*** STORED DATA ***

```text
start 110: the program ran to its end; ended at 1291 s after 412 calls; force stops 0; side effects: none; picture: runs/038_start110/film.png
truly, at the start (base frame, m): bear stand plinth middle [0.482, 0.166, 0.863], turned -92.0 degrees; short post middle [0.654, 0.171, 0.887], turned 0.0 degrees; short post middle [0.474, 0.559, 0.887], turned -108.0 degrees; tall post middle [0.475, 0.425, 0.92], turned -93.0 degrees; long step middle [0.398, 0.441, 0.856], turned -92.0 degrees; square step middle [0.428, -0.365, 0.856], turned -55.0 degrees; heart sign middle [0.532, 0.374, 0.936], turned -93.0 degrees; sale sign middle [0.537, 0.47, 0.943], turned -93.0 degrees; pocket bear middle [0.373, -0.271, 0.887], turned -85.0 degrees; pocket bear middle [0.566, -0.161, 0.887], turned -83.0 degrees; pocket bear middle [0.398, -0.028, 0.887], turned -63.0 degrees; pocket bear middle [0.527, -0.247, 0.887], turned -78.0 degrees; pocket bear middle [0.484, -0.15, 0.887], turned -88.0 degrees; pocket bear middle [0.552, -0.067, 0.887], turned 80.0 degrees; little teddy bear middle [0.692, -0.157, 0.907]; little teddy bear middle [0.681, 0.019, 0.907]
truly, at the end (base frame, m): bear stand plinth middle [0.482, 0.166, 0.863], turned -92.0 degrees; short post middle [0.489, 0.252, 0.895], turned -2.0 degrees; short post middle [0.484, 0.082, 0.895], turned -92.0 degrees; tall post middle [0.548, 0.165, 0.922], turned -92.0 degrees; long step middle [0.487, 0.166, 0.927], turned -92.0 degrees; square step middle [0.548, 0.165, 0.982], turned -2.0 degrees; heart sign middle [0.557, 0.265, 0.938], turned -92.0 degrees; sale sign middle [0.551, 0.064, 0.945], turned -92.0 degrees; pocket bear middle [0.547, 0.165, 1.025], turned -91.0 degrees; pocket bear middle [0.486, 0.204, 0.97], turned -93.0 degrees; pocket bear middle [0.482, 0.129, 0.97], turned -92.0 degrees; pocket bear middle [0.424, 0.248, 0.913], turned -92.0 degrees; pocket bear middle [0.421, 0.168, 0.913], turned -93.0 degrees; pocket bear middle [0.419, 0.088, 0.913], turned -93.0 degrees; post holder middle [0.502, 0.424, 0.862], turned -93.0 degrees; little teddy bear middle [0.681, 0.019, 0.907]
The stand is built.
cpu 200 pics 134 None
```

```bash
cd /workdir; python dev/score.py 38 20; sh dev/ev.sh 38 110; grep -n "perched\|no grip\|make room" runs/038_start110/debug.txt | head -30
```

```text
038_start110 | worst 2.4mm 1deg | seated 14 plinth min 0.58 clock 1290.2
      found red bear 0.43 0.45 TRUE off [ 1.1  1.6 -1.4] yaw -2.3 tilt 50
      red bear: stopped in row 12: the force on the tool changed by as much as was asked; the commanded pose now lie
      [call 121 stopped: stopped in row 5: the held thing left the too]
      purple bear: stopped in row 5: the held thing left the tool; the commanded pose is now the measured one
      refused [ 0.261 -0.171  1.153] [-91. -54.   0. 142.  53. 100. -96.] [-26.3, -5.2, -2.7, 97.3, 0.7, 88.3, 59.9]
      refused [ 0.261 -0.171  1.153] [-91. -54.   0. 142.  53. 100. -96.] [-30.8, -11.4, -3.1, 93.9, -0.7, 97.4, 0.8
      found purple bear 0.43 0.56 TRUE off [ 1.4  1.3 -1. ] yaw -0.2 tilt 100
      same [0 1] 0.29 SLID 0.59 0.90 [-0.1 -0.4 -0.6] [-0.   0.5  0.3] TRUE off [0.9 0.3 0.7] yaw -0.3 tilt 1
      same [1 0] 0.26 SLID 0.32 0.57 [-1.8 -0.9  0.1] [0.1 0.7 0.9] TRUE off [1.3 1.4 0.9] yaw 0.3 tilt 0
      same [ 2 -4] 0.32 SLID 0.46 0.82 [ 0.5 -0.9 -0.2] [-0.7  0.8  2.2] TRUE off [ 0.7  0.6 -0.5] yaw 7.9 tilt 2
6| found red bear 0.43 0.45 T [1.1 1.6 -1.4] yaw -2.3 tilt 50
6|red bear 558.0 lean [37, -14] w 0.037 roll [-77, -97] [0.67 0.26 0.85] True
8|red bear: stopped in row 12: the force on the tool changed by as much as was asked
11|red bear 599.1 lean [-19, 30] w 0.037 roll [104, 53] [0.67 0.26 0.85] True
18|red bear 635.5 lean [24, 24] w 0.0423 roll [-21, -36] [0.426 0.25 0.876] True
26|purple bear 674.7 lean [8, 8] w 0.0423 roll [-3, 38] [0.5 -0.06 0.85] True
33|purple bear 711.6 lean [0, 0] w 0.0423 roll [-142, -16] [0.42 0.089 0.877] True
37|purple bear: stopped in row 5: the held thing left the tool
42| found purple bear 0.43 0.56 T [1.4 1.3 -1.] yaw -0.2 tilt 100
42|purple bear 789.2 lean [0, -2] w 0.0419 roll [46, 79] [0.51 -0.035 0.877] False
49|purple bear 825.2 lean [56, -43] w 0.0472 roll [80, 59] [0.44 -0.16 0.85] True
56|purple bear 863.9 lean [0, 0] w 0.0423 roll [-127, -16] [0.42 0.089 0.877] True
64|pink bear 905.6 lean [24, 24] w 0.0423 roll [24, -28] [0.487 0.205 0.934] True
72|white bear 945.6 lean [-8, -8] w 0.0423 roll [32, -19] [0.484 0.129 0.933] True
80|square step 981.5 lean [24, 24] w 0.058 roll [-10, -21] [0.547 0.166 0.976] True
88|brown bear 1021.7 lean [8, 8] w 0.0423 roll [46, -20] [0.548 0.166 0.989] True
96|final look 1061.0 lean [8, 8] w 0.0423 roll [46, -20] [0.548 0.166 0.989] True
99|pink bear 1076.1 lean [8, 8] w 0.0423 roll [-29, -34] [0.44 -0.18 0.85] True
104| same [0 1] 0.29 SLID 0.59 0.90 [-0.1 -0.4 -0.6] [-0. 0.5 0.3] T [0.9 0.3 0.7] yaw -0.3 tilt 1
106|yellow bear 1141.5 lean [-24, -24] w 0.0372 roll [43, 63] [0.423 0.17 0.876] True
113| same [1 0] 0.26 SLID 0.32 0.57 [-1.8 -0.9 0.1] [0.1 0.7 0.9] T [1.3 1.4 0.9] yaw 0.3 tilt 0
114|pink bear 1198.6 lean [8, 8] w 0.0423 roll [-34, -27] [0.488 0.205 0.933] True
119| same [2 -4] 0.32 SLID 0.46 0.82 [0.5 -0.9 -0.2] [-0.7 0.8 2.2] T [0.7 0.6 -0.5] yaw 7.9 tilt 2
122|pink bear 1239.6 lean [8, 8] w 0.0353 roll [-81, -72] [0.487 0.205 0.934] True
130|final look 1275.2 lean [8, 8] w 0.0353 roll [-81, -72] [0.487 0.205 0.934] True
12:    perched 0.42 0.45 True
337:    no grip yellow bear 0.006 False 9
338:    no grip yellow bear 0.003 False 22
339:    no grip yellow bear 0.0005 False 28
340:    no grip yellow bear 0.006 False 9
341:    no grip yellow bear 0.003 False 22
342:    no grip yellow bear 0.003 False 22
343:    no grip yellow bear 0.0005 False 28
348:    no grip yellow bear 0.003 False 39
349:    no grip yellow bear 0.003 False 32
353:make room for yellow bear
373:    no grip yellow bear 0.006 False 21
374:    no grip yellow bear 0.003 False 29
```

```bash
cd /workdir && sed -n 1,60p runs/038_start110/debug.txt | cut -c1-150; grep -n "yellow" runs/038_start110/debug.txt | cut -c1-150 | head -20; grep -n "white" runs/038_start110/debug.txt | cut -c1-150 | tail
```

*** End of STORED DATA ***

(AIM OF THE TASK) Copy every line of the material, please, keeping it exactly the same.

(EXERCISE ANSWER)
```text
start 110: the program ran to its end; ended at 1291 s after 412 calls; force stops 0; side effects: none; picture: runs/038_start110/film.png
truly, at the start (base frame, m): bear stand plinth middle [0.482, 0.166, 0.863], turned -92.0 degrees; short post middle [0.654, 0.171, 0.887], turned 0.0 degrees; short post middle [0.474, 0.559, 0.887], turned -108.0 degrees; tall post middle [0.475, 0.425, 0.92], turned -93.0 degrees; long step middle [0.398, 0.441, 0.856], turned -92.0 degrees; square step middle [0.428, -0.365, 0.856], turned -55.0 degrees; heart sign middle [0.532, 0.374, 0.936], turned -93.0 degrees; sale sign middle [0.537, 0.47, 0.943], turned -93.0 degrees; pocket bear middle [0.373, -0.271, 0.887], turned -85.0 degrees; pocket bear middle [0.566, -0.161, 0.887], turned -83.0 degrees; pocket bear middle [0.398, -0.028, 0.887], turned -63.0 degrees; pocket bear middle [0.527, -0.247, 0.887], turned -78.0 degrees; pocket bear middle [0.484, -0.15, 0.887], turned -88.0 degrees; pocket bear middle [0.552, -0.067, 0.887], turned 80.0 degrees; little teddy bear middle [0.692, -0.157, 0.907]; little teddy bear middle [0.681, 0.019, 0.907]
truly, at the end (base frame, m): bear stand plinth middle [0.482, 0.166, 0.863], turned -92.0 degrees; short post middle [0.489, 0.252, 0.895], turned -2.0 degrees; short post middle [0.484, 0.082, 0.895], turned -92.0 degrees; tall post middle [0.548, 0.165, 0.922], turned -92.0 degrees; long step middle [0.487, 0.166, 0.927], turned -92.0 degrees; square step middle [0.548, 0.165, 0.982], turned -2.0 degrees; heart sign middle [0.557, 0.265, 0.938], turned -92.0 degrees; sale sign middle [0.551, 0.064, 0.945], turned -92.0 degrees; pocket bear middle [0.547, 0.165, 1.025], turned -91.0 degrees; pocket bear middle [0.486, 0.204, 0.97], turned -93.0 degrees; pocket bear middle [0.482, 0.129, 0.97], turned -92.0 degrees; pocket bear middle [0.424, 0.248, 0.913], turned -92.0 degrees; pocket bear middle [0.421, 0.168, 0.913], turned -93.0 degrees; pocket bear middle [0.419, 0.088, 0.913], turned -93.0 degrees; post holder middle [0.502, 0.424, 0.862], turned -93.0 degrees; little teddy bear middle [0.681, 0.019, 0.907]
The stand is built.
cpu 200 pics 134 None
```

```bash
cd /workdir; python dev/score.py 38 20; sh dev/ev.sh 38 110; grep -n "perched\|no grip\|make room" runs/038_start110/debug.txt | head -30
```

```text
038_start110 | worst 2.4mm 1deg | seated 14 plinth min 0.58 clock 1290.2
      found red bear 0.43 0.45 TRUE off [ 1.1  1.6 -1.4] yaw -2.3 tilt 50
      red bear: stopped in row 12: the force on the tool changed by as much as was asked; the commanded pose now lie
      [call 121 stopped: stopped in row 5: the held thing left the too]
      purple bear: stopped in row 5: the held thing left the tool; the commanded pose is now the measured one
      refused [ 0.261 -0.171  1.153] [-91. -54.   0. 142.  53. 100. -96.] [-26.3, -5.2, -2.7, 97.3, 0.7, 88.3, 59.9]
      refused [ 0.261 -0.171  1.153] [-91. -54.   0. 142.  53. 100. -96.] [-30.8, -11.4, -3.1, 93.9, -0.7, 97.4, 0.8
      found purple bear 0.43 0.56 TRUE off [ 1.4  1.3 -1. ] yaw -0.2 tilt 100
      same [0 1] 0.29 SLID 0.59 0.90 [-0.1 -0.4 -0.6] [-0.   0.5  0.3] TRUE off [0.9 0.3 0.7] yaw -0.3 tilt 1
      same [1 0] 0.26 SLID 0.32 0.57 [-1.8 -0.9  0.1] [0.1 0.7 0.9] TRUE off [1.3 1.4 0.9] yaw 0.3 tilt 0
      same [ 2 -4] 0.32 SLID 0.46 0.82 [ 0.5 -0.9 -0.2] [-0.7  0.8  2.2] TRUE off [ 0.7  0.6 -0.5] yaw 7.9 tilt 2
6| found red bear 0.43 0.45 T [1.1 1.6 -1.4] yaw -2.3 tilt 50
6|red bear 558.0 lean [37, -14] w 0.037 roll [-77, -97] [0.67 0.26 0.85] True
8|red bear: stopped in row 12: the force on the tool changed by as much as was asked
11|red bear 599.1 lean [-19, 30] w 0.037 roll [104, 53] [0.67 0.26 0.85] True
18|red bear 635.5 lean [24, 24] w 0.0423 roll [-21, -36] [0.426 0.25 0.876] True
26|purple bear 674.7 lean [8, 8] w 0.0423 roll [-3, 38] [0.5 -0.06 0.85] True
33|purple bear 711.6 lean [0, 0] w 0.0423 roll [-142, -16] [0.42 0.089 0.877] True
37|purple bear: stopped in row 5: the held thing left the tool
42| found purple bear 0.43 0.56 T [1.4 1.3 -1.] yaw -0.2 tilt 100
42|purple bear 789.2 lean [0, -2] w 0.0419 roll [46, 79] [0.51 -0.035 0.877] False
49|purple bear 825.2 lean [56, -43] w 0.0472 roll [80, 59] [0.44 -0.16 0.85] True
56|purple bear 863.9 lean [0, 0] w 0.0423 roll [-127, -16] [0.42 0.089 0.877] True
64|pink bear 905.6 lean [24, 24] w 0.0423 roll [24, -28] [0.487 0.205 0.934] True
72|white bear 945.6 lean [-8, -8] w 0.0423 roll [32, -19] [0.484 0.129 0.933] True
80|square step 981.5 lean [24, 24] w 0.058 roll [-10, -21] [0.547 0.166 0.976] True
88|brown bear 1021.7 lean [8, 8] w 0.0423 roll [46, -20] [0.548 0.166 0.989] True
96|final look 1061.0 lean [8, 8] w 0.0423 roll [46, -20] [0.548 0.166 0.989] True
99|pink bear 1076.1 lean [8, 8] w 0.0423 roll [-29, -34] [0.44 -0.18 0.85] True
104| same [0 1] 0.29 SLID 0.59 0.90 [-0.1 -0.4 -0.6] [-0. 0.5 0.3] T [0.9 0.3 0.7] yaw -0.3 tilt 1
106|yellow bear 1141.5 lean [-24, -24] w 0.0372 roll [43, 63] [0.423 0.17 0.876] True
113| same [1 0] 0.26 SLID 0.32 0.57 [-1.8 -0.9 0.1] [0.1 0.7 0.9] T [1.3 1.4 0.9] yaw 0.3 tilt 0
114|pink bear 1198.6 lean [8, 8] w 0.0423 roll [-34, -27] [0.488 0.205 0.933] True
119| same [2 -4] 0.32 SLID 0.46 0.82 [0.5 -0.9 -0.2] [-0.7 0.8 2.2] T [0.7 0.6 -0.5] yaw 7.9 tilt 2
122|pink bear 1239.6 lean [8, 8] w 0.0353 roll [-81, -72] [0.487 0.205 0.934] True
130|final look 1275.2 lean [8, 8] w 0.0353 roll [-81, -72] [0.487 0.205 0.934] True
12:    perched 0.42 0.45 True
337:    no grip yellow bear 0.006 False 9
338:    no grip yellow bear 0.003 False 22
339:    no grip yellow bear 0.0005 False 28
340:    no grip yellow bear 0.006 False 9
341:    no grip yellow bear 0.003 False 22
342:    no grip yellow bear 0.003 False 22
343:    no grip yellow bear 0.0005 False 28
348:    no grip yellow bear 0.003 False 39
349:    no grip yellow bear 0.003 False 32
353:make room for yellow bear
373:    no grip yellow bear 0.006 False 21
374:    no grip yellow bear 0.003 False 29
```

```bash
cd /workdir && sed -n 1,60p runs/038_start110/debug.txt | cut -c1-150; grep -n "yellow" runs/038_start110/debug.txt | cut -c1-150 | head -20; grep -n "white" runs/038_start110/debug.txt | cut -c1-150 | tail
```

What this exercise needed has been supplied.